Collision, angular momentum and energy

[LCSphysicist]

Homework Statement

A plank of length 2l and mass M lies on a frictionless plane.
A ball of mass m a nd speed Vo strikes its end as shown. Find the final
velocity of the ball, vf, assuming that mechanical energy is conserved
and that vf is along the original line of motion

Relevant Equations

All below.

IS my solution right? Comparing with the other solutions, the answer just exchange the signals, i don't know why,

THats what ifound.

And here is the three equations:
{i use the point which occurs the collision}
Lo = Lf >>

0 = Iw + M*Vcm(block)

Eg = ct>

mvo² = mvf² + MVcm² + Iw²

I = ml²/3

P = cte

mvo = mvf + MVcm

I just assumed that xyz dextrogira, i thought that putting by this way, the math would implies the correct values, that is, we would find w<0, and the others values. Apparently i am wrong in something, where?

 

[wrobel]

a picture would be good

 

[LCSphysicist]

a picture would be good

 

[haruspex]

Apparently i am wrong in something, where?

I get the same answer you do.
Please post the book answer exactly as given.

 

[LCSphysicist]

I get the same answer you do.
Please post the book answer exactly as given.

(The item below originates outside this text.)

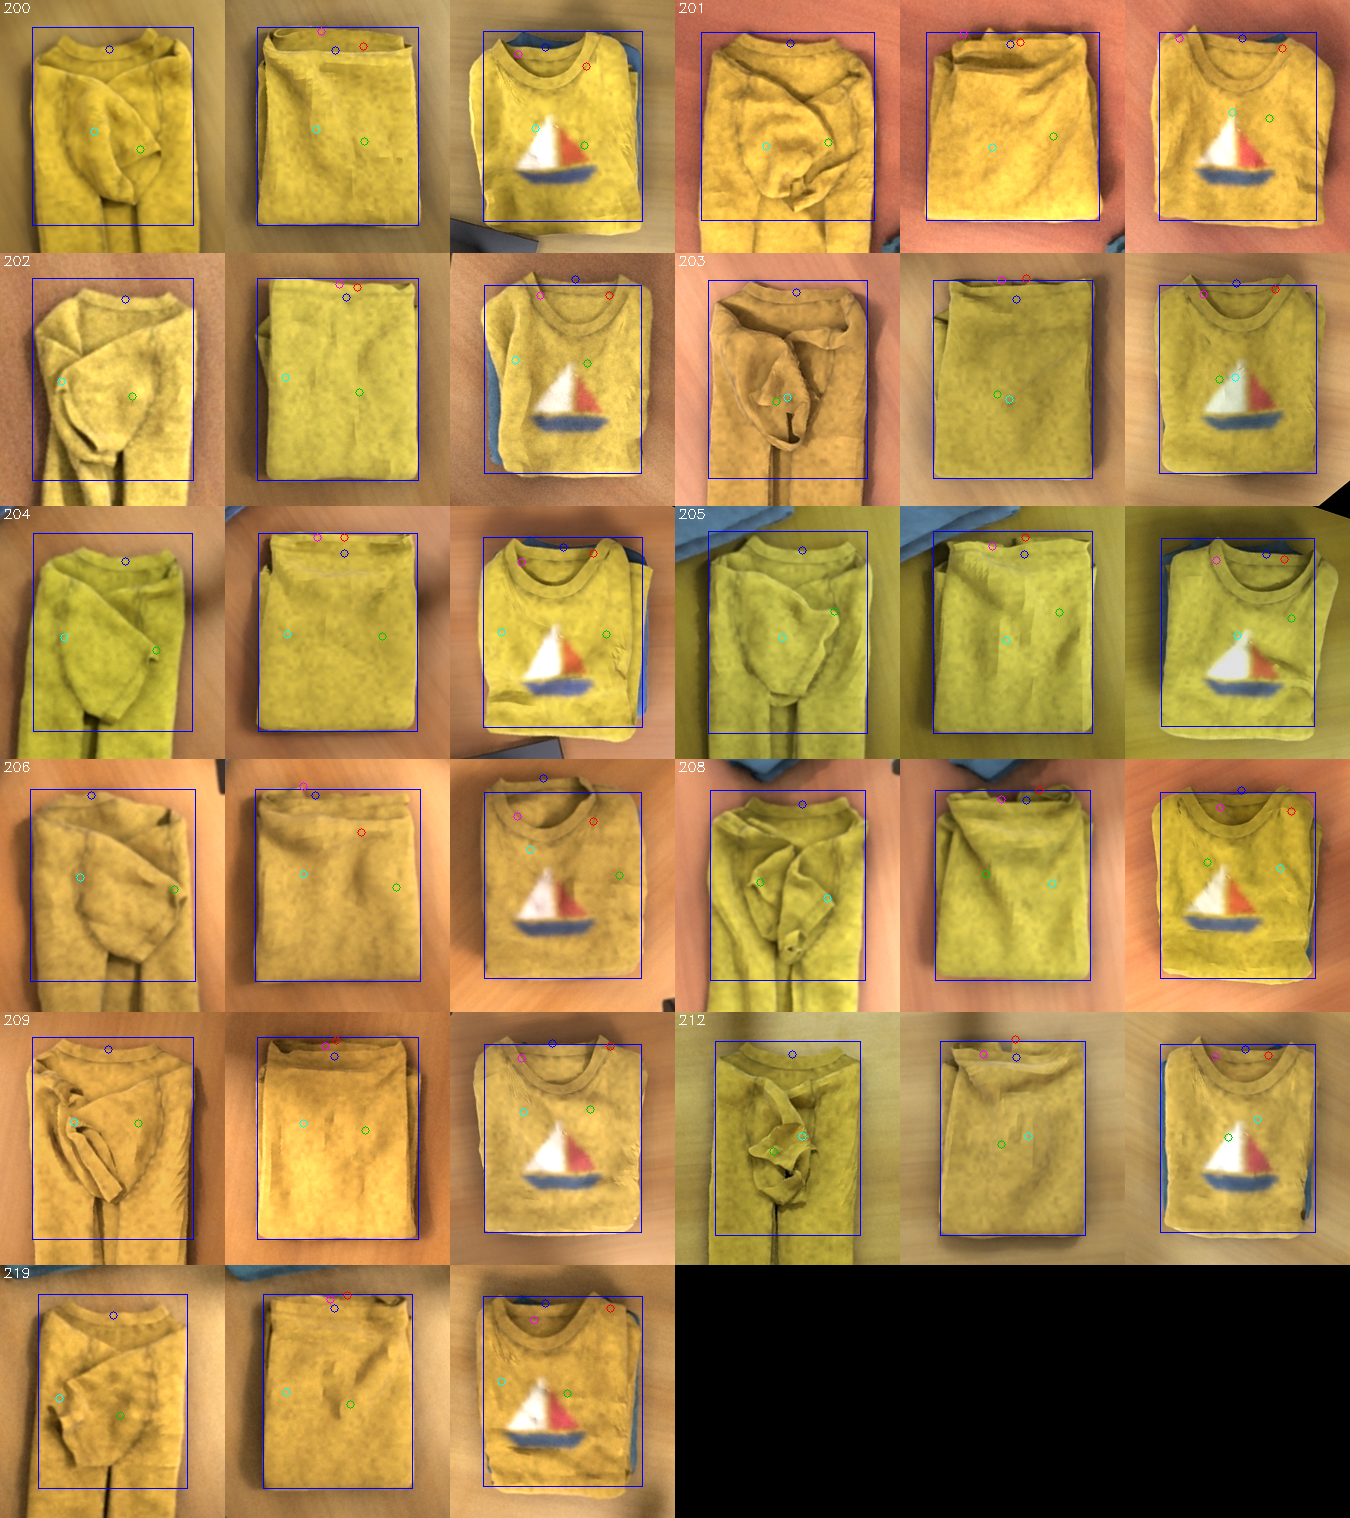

As you can see, in our answer the numerator has signals exchanged.

 

[jbriggs444]

As you can see, in our answer the numerator has signals exchanged.

You have a different sign convention for $v_0$ and $v_f$. What's up with that? If you are trying to explain a sign error in the answer, the very first place to look is at the sign conventions.

 

[haruspex]

You have a different sign convention for $v_0$ and $v_f$. What's up with that? If you are trying to explain a sign error in the answer, the very first place to look is at the sign conventions.

Yes, but in this case it is rather surprising that they reversed the sign convention for vf. Which way the ball goes after collision depends on how its mass compares with M/4, so it would have been far more natural to have kept the positive direction the same.

 

[wrobel]

Sorry for offtop, perhaps somebody will be interested.
I remember a much funny problem of the same type. A plank of mass $m$ and of length $2l$ lies on a smooth horizontal table as it is shown at the picture. Here $S$ is the center of mass. A bullet punches through the plank (dotted arrow) and loses linear momentum $p$. Find the angular velocity of the plank right after the punch. It is not so trivial as it looks from the first glance.

 

[haruspex]

Sorry for offtop, perhaps somebody will be interested.
I remember a much funny problem of the same type. A plank of mass $m$ and of length $2l$ lies on a smooth horizontal table as it is shown at the picture. Here $S$ is the center of mass. A bullet punches through the plank (dotted arrow) and loses linear momentum $p$. Find the angular velocity of the plank right after the punch. It is not so trivial as it looks from the first glance.

View attachment 264805

Depends whether b>l/3, right?

 

[wrobel]

Depends whether b>l/3, right?

yes :)

 

[aspodkfpo]

Yes, but in this case it is rather surprising that they reversed the sign convention for vf. Which way the ball goes after collision depends on how its mass compares with M/4, so it would have been far more natural to have kept the positive direction the same.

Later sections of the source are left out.